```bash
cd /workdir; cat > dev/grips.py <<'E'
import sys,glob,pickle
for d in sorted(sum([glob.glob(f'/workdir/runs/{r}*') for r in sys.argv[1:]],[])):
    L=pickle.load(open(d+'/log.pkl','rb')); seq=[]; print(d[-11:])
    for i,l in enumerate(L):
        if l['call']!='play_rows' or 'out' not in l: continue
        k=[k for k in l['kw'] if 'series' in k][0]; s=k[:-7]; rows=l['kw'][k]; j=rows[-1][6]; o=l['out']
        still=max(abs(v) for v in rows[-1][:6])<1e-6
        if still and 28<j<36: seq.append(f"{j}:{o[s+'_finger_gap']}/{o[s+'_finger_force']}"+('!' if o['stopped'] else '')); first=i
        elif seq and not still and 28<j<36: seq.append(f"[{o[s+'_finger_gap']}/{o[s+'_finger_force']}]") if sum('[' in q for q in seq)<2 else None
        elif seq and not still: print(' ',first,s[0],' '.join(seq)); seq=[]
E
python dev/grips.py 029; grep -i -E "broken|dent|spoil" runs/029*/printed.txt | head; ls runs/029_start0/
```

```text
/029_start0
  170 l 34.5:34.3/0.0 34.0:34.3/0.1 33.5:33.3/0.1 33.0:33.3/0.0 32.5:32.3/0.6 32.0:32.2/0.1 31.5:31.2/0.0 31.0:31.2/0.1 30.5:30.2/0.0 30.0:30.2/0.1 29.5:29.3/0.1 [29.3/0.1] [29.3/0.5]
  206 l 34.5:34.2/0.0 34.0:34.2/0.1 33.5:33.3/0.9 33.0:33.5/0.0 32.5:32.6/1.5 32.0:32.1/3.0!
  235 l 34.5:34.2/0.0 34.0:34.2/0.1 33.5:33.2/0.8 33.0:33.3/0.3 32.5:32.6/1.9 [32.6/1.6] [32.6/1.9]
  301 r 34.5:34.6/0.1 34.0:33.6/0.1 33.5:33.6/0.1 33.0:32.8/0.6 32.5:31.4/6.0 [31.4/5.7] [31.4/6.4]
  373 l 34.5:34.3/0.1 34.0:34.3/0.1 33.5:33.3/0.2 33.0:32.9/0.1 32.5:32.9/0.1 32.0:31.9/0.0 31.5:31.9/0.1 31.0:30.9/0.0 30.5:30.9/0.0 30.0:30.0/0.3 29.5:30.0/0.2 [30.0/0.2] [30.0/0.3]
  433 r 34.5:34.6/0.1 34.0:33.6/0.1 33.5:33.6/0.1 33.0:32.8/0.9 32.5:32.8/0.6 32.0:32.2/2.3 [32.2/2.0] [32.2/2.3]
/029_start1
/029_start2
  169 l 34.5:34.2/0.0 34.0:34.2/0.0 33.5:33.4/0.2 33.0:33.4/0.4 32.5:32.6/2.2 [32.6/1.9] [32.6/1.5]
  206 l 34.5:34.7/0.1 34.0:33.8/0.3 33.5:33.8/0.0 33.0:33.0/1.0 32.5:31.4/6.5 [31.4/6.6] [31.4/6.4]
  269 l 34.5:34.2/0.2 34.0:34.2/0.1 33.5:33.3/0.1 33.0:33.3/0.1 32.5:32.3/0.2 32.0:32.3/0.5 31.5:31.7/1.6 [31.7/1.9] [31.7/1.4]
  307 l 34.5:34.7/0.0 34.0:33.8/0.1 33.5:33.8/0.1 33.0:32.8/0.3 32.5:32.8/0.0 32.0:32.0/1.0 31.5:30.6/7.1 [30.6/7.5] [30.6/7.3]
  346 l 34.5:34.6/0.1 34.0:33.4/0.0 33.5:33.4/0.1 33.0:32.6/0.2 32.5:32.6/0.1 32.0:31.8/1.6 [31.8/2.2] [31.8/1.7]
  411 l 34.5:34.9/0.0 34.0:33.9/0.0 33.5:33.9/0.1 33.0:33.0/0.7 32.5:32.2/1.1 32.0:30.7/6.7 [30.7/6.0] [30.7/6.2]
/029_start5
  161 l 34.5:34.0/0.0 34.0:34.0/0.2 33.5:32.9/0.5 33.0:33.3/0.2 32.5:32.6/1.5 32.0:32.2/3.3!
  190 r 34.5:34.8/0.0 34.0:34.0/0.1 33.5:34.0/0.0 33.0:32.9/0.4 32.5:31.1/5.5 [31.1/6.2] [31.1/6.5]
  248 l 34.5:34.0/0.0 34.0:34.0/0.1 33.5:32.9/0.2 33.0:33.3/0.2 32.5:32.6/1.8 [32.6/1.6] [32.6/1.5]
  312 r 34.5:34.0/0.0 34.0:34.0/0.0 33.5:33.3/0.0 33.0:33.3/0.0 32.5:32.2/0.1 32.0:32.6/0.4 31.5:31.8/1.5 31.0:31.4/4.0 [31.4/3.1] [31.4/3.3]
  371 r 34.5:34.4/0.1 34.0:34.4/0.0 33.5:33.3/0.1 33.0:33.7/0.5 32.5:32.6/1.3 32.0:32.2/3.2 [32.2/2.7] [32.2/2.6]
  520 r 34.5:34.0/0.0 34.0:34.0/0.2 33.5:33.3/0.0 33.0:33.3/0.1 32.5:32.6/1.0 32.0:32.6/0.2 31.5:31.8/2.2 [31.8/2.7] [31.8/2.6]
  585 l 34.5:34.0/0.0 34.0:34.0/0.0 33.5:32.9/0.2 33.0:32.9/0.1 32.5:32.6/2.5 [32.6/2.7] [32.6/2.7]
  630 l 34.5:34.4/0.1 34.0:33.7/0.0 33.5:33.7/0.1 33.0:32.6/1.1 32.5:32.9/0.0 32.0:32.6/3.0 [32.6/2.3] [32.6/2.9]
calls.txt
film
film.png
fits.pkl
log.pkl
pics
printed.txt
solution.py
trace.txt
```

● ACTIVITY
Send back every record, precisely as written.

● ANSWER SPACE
```bash
cd /workdir; cat > dev/grips.py <<'E'
import sys,glob,pickle
for d in sorted(sum([glob.glob(f'/workdir/runs/{r}*') for r in sys.argv[1:]],[])):
    L=pickle.load(open(d+'/log.pkl','rb')); seq=[]; print(d[-11:])
    for i,l in enumerate(L):
        if l['call']!='play_rows' or 'out' not in l: continue
        k=[k for k in l['kw'] if 'series' in k][0]; s=k[:-7]; rows=l['kw'][k]; j=rows[-1][6]; o=l['out']
        still=max(abs(v) for v in rows[-1][:6])<1e-6
        if still and 28<j<36: seq.append(f"{j}:{o[s+'_finger_gap']}/{o[s+'_finger_force']}"+('!' if o['stopped'] else '')); first=i
        elif seq and not still and 28<j<36: seq.append(f"[{o[s+'_finger_gap']}/{o[s+'_finger_force']}]") if sum('[' in q for q in seq)<2 else None
        elif seq and not still: print(' ',first,s[0],' '.join(seq)); seq=[]
E
python dev/grips.py 029; grep -i -E "broken|dent|spoil" runs/029*/printed.txt | head; ls runs/029_start0/
```

```text
/029_start0
  170 l 34.5:34.3/0.0 34.0:34.3/0.1 33.5:33.3/0.1 33.0:33.3/0.0 32.5:32.3/0.6 32.0:32.2/0.1 31.5:31.2/0.0 31.0:31.2/0.1 30.5:30.2/0.0 30.0:30.2/0.1 29.5:29.3/0.1 [29.3/0.1] [29.3/0.5]
  206 l 34.5:34.2/0.0 34.0:34.2/0.1 33.5:33.3/0.9 33.0:33.5/0.0 32.5:32.6/1.5 32.0:32.1/3.0!
  235 l 34.5:34.2/0.0 34.0:34.2/0.1 33.5:33.2/0.8 33.0:33.3/0.3 32.5:32.6/1.9 [32.6/1.6] [32.6/1.9]
  301 r 34.5:34.6/0.1 34.0:33.6/0.1 33.5:33.6/0.1 33.0:32.8/0.6 32.5:31.4/6.0 [31.4/5.7] [31.4/6.4]
  373 l 34.5:34.3/0.1 34.0:34.3/0.1 33.5:33.3/0.2 33.0:32.9/0.1 32.5:32.9/0.1 32.0:31.9/0.0 31.5:31.9/0.1 31.0:30.9/0.0 30.5:30.9/0.0 30.0:30.0/0.3 29.5:30.0/0.2 [30.0/0.2] [30.0/0.3]
  433 r 34.5:34.6/0.1 34.0:33.6/0.1 33.5:33.6/0.1 33.0:32.8/0.9 32.5:32.8/0.6 32.0:32.2/2.3 [32.2/2.0] [32.2/2.3]
/029_start1
/029_start2
  169 l 34.5:34.2/0.0 34.0:34.2/0.0 33.5:33.4/0.2 33.0:33.4/0.4 32.5:32.6/2.2 [32.6/1.9] [32.6/1.5]
  206 l 34.5:34.7/0.1 34.0:33.8/0.3 33.5:33.8/0.0 33.0:33.0/1.0 32.5:31.4/6.5 [31.4/6.6] [31.4/6.4]
  269 l 34.5:34.2/0.2 34.0:34.2/0.1 33.5:33.3/0.1 33.0:33.3/0.1 32.5:32.3/0.2 32.0:32.3/0.5 31.5:31.7/1.6 [31.7/1.9] [31.7/1.4]
  307 l 34.5:34.7/0.0 34.0:33.8/0.1 33.5:33.8/0.1 33.0:32.8/0.3 32.5:32.8/0.0 32.0:32.0/1.0 31.5:30.6/7.1 [30.6/7.5] [30.6/7.3]
  346 l 34.5:34.6/0.1 34.0:33.4/0.0 33.5:33.4/0.1 33.0:32.6/0.2 32.5:32.6/0.1 32.0:31.8/1.6 [31.8/2.2] [31.8/1.7]
  411 l 34.5:34.9/0.0 34.0:33.9/0.0 33.5:33.9/0.1 33.0:33.0/0.7 32.5:32.2/1.1 32.0:30.7/6.7 [30.7/6.0] [30.7/6.2]
/029_start5
  161 l 34.5:34.0/0.0 34.0:34.0/0.2 33.5:32.9/0.5 33.0:33.3/0.2 32.5:32.6/1.5 32.0:32.2/3.3!
  190 r 34.5:34.8/0.0 34.0:34.0/0.1 33.5:34.0/0.0 33.0:32.9/0.4 32.5:31.1/5.5 [31.1/6.2] [31.1/6.5]
  248 l 34.5:34.0/0.0 34.0:34.0/0.1 33.5:32.9/0.2 33.0:33.3/0.2 32.5:32.6/1.8 [32.6/1.6] [32.6/1.5]
  312 r 34.5:34.0/0.0 34.0:34.0/0.0 33.5:33.3/0.0 33.0:33.3/0.0 32.5:32.2/0.1 32.0:32.6/0.4 31.5:31.8/1.5 31.0:31.4/4.0 [31.4/3.1] [31.4/3.3]
  371 r 34.5:34.4/0.1 34.0:34.4/0.0 33.5:33.3/0.1 33.0:33.7/0.5 32.5:32.6/1.3 32.0:32.2/3.2 [32.2/2.7] [32.2/2.6]
  520 r 34.5:34.0/0.0 34.0:34.0/0.2 33.5:33.3/0.0 33.0:33.3/0.1 32.5:32.6/1.0 32.0:32.6/0.2 31.5:31.8/2.2 [31.8/2.7] [31.8/2.6]
  585 l 34.5:34.0/0.0 34.0:34.0/0.0 33.5:32.9/0.2 33.0:32.9/0.1 32.5:32.6/2.5 [32.6/2.7] [32.6/2.7]
  630 l 34.5:34.4/0.1 34.0:33.7/0.0 33.5:33.7/0.1 33.0:32.6/1.1 32.5:32.9/0.0 32.0:32.6/3.0 [32.6/2.3] [32.6/2.9]
calls.txt
film
film.png
fits.pkl
log.pkl
pics
printed.txt
solution.py
trace.txt
```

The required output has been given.